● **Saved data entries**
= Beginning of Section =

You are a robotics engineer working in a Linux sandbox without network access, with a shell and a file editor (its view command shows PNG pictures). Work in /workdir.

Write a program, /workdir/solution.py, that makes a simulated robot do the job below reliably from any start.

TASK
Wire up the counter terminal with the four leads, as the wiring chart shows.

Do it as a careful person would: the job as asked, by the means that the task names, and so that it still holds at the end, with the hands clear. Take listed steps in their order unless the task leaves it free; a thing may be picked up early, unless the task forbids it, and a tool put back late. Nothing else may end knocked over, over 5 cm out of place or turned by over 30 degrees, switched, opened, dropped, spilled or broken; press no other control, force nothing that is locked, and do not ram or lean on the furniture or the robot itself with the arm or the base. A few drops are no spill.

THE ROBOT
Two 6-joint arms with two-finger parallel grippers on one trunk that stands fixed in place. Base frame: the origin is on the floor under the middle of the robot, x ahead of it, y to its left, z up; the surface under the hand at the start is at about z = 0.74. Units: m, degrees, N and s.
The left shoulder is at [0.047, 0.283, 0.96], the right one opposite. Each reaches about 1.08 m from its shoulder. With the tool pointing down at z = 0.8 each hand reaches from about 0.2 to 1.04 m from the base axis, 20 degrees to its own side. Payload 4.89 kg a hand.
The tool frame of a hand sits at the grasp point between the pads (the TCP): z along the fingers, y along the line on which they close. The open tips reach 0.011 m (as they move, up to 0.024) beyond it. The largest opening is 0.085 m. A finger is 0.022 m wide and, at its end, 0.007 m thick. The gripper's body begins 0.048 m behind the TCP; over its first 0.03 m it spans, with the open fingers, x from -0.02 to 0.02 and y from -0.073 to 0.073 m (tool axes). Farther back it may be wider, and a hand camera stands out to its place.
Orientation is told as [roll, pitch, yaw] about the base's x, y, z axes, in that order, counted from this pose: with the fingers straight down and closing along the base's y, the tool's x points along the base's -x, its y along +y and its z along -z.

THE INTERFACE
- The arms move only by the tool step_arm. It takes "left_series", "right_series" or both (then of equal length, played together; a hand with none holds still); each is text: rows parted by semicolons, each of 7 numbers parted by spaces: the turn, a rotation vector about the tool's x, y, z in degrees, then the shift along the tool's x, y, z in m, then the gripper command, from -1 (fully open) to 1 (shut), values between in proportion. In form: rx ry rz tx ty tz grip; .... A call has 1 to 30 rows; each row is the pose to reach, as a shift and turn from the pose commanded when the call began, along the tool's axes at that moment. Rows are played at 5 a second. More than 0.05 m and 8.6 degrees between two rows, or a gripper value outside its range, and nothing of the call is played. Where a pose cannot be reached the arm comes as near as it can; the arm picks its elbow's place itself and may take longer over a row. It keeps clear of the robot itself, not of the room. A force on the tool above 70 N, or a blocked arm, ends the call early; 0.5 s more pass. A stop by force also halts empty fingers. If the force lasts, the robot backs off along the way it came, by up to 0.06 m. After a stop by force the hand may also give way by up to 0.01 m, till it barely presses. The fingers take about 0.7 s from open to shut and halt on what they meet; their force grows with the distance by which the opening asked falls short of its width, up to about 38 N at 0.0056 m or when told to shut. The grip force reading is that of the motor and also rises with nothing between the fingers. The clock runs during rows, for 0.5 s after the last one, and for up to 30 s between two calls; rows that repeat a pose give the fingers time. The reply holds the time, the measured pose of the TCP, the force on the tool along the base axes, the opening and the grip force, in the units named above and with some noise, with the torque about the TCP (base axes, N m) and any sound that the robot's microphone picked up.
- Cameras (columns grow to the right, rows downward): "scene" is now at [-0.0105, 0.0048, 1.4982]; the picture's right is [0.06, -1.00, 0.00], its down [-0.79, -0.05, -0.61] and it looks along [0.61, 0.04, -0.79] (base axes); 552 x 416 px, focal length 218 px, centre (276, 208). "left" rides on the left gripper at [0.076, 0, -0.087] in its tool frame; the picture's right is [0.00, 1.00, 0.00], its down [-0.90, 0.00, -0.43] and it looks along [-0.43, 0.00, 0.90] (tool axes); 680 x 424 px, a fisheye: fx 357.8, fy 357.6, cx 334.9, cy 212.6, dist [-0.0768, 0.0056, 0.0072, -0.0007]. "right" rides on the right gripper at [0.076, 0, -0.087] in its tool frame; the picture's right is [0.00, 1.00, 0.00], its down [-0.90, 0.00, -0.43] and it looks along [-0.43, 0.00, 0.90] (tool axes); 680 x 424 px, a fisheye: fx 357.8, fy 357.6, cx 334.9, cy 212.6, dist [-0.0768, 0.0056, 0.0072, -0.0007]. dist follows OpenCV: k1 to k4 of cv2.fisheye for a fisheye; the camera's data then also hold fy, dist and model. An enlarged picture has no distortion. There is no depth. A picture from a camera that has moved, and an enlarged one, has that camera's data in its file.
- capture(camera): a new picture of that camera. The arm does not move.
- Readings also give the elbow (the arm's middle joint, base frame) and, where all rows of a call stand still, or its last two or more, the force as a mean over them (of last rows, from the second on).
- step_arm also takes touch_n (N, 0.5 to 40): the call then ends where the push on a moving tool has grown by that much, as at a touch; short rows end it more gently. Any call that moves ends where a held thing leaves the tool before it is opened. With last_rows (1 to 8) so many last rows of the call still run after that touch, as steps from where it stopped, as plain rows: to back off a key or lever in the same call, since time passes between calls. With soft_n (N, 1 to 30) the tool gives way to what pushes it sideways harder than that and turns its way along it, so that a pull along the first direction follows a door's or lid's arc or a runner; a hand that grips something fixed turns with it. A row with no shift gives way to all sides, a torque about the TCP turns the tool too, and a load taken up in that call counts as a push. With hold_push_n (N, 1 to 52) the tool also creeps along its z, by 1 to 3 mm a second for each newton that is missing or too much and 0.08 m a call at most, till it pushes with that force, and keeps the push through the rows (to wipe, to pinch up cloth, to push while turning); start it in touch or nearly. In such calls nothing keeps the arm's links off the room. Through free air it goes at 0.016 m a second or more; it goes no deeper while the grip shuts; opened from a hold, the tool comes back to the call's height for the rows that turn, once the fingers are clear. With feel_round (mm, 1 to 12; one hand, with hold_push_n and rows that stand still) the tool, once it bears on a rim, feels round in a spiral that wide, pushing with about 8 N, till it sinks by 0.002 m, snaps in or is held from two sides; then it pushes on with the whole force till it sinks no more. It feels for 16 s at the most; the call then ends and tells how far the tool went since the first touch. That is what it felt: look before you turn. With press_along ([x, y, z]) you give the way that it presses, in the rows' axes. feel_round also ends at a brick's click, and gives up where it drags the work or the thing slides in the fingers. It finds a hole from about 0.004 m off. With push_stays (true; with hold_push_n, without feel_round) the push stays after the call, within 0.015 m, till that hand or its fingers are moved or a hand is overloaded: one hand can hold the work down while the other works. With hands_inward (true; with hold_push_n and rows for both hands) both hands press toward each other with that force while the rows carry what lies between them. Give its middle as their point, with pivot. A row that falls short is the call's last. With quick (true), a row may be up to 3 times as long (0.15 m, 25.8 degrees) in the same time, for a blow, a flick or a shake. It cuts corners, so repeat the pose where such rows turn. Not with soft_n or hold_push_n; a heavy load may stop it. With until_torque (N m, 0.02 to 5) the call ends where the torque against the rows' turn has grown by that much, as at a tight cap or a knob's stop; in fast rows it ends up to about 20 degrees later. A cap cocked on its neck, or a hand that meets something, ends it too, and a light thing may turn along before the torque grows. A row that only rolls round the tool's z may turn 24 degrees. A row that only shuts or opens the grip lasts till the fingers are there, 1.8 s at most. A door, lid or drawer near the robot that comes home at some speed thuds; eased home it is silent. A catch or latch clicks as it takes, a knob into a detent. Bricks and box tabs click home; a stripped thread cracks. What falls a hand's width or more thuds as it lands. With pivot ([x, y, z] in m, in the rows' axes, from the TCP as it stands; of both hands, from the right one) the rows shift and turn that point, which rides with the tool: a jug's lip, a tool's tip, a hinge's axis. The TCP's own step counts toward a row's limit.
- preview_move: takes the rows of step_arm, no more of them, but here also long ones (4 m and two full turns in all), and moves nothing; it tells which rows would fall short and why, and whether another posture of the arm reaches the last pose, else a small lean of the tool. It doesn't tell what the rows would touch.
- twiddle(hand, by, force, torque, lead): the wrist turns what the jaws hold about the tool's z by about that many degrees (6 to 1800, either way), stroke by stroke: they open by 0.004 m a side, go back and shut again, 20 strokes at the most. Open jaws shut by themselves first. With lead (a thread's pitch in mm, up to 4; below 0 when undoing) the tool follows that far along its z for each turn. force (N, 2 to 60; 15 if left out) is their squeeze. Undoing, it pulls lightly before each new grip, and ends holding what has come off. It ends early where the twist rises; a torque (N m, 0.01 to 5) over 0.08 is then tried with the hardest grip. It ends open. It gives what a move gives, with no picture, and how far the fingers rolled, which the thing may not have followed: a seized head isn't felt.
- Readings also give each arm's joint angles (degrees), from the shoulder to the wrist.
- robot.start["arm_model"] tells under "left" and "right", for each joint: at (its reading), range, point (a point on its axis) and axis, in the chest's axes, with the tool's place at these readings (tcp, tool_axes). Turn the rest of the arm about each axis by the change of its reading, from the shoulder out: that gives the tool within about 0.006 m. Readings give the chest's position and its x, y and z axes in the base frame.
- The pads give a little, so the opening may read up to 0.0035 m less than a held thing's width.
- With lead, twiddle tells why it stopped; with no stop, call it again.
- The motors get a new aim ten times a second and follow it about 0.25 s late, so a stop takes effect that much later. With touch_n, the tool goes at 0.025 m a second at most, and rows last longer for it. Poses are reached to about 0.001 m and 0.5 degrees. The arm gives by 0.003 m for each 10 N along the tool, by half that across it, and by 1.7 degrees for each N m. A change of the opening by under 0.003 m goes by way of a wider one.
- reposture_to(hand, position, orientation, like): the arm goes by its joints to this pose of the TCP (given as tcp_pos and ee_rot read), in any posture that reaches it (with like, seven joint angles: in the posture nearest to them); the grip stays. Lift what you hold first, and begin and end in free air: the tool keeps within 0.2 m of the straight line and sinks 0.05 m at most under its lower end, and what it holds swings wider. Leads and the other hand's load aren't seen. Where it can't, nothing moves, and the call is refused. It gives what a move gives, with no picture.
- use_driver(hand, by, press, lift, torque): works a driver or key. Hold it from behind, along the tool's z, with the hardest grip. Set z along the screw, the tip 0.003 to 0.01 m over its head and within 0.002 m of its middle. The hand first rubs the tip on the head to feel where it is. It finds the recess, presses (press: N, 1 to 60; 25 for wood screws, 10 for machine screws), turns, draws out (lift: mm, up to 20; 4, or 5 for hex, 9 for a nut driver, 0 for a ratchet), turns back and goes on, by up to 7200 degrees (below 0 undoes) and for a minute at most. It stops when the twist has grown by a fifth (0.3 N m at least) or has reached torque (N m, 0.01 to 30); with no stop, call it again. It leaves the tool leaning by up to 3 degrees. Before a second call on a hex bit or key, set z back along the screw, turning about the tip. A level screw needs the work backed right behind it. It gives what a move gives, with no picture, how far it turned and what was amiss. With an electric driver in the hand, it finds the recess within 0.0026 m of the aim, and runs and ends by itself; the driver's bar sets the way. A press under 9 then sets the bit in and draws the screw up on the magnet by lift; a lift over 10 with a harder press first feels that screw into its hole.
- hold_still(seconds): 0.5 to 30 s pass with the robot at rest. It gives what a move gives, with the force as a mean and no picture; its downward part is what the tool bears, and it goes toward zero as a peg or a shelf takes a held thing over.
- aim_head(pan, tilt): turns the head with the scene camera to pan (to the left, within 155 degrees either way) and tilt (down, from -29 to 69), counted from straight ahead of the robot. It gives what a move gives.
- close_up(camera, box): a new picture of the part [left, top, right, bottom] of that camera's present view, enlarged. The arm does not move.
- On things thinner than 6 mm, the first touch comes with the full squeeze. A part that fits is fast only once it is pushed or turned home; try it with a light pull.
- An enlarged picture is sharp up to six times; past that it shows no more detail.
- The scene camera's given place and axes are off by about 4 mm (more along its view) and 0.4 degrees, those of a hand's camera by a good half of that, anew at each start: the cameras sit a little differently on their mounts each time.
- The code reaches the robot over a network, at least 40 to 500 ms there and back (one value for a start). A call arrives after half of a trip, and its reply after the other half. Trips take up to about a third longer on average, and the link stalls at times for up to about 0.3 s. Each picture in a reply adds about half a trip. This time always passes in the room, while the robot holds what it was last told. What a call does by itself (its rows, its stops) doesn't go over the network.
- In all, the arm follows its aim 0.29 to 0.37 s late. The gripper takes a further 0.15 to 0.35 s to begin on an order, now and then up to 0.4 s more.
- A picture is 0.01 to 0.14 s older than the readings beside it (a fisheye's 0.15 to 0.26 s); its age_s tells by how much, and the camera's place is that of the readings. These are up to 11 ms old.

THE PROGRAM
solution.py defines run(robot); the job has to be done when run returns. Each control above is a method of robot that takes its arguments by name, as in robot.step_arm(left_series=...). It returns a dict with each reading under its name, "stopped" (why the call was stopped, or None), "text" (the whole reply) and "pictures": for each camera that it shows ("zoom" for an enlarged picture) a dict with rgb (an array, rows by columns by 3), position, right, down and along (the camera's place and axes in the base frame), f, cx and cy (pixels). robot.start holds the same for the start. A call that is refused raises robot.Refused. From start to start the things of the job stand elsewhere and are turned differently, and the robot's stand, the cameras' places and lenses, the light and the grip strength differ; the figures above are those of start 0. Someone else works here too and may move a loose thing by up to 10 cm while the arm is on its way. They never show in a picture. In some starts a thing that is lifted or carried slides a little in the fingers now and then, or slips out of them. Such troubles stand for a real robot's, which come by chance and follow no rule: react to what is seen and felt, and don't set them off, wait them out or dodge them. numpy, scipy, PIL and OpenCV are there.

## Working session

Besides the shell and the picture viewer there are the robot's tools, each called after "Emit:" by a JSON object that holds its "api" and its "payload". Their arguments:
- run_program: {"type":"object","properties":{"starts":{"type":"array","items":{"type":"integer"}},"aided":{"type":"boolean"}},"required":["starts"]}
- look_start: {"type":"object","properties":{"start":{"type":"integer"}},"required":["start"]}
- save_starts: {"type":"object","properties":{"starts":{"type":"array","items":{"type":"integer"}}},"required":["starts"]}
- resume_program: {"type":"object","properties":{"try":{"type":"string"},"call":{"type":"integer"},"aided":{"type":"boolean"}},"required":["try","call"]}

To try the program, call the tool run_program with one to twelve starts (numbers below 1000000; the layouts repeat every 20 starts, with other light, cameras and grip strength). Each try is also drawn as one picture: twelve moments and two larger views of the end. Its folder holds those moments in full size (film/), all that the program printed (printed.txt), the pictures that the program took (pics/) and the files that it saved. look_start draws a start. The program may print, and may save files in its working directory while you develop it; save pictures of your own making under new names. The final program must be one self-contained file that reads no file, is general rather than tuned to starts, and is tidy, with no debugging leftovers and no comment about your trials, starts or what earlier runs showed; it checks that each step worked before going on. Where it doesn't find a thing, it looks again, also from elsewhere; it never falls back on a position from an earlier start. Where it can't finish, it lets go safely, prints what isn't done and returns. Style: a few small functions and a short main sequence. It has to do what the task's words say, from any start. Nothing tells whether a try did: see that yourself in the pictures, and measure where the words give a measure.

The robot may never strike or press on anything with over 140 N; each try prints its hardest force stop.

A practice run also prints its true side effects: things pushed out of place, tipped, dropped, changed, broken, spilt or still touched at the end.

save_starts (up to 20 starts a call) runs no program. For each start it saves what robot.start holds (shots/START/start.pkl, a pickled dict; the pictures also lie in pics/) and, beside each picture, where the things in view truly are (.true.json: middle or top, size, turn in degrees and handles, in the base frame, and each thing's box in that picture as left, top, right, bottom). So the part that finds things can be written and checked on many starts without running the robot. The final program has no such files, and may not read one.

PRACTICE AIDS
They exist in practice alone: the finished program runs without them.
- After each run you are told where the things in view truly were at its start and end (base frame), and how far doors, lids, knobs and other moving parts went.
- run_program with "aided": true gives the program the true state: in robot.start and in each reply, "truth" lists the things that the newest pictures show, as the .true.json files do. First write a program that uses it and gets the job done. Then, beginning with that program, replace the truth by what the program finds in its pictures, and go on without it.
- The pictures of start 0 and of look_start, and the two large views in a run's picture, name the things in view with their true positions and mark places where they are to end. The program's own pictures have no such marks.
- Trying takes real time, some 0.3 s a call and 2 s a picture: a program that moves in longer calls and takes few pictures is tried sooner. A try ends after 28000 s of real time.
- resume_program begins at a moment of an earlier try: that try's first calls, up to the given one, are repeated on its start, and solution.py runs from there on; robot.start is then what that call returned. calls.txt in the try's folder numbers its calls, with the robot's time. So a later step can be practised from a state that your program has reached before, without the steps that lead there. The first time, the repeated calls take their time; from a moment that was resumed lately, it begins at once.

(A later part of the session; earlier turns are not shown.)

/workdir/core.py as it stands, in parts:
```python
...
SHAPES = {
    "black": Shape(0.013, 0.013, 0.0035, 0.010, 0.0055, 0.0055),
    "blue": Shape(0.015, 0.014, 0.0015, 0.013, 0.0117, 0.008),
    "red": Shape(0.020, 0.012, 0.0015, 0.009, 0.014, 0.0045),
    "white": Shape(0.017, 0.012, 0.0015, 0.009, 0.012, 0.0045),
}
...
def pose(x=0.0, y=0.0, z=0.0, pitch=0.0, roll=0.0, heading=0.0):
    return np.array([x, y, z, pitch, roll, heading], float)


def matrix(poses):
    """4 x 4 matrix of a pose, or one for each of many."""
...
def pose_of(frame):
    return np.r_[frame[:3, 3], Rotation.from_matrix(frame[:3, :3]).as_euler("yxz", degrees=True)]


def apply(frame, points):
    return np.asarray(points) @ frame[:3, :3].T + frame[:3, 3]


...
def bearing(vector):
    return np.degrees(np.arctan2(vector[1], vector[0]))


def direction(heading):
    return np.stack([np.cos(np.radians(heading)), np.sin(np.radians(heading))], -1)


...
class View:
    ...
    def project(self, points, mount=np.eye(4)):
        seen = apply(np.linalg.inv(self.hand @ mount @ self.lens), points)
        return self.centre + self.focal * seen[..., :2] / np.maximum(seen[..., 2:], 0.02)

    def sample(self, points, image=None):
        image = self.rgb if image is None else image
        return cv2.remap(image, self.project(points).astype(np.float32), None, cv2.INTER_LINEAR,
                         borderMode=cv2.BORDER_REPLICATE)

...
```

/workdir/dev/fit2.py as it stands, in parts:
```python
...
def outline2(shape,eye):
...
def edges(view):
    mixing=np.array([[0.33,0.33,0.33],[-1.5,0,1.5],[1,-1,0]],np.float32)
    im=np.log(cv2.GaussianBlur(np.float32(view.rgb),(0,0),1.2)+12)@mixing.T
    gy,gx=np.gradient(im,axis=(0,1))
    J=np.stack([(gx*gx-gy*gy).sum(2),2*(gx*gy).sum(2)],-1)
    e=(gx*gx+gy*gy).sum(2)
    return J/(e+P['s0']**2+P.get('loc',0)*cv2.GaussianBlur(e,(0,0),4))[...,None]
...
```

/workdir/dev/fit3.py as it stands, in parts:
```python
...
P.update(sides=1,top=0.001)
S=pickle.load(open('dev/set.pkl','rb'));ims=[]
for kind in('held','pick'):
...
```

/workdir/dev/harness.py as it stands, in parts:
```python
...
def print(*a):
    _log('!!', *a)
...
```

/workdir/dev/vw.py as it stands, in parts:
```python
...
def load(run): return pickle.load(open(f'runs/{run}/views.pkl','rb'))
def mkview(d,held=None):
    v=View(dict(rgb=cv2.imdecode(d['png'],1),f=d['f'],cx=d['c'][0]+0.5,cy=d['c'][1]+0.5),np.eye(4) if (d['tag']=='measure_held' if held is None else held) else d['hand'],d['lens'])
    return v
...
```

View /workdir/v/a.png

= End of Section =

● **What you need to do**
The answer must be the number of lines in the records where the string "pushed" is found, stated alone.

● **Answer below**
2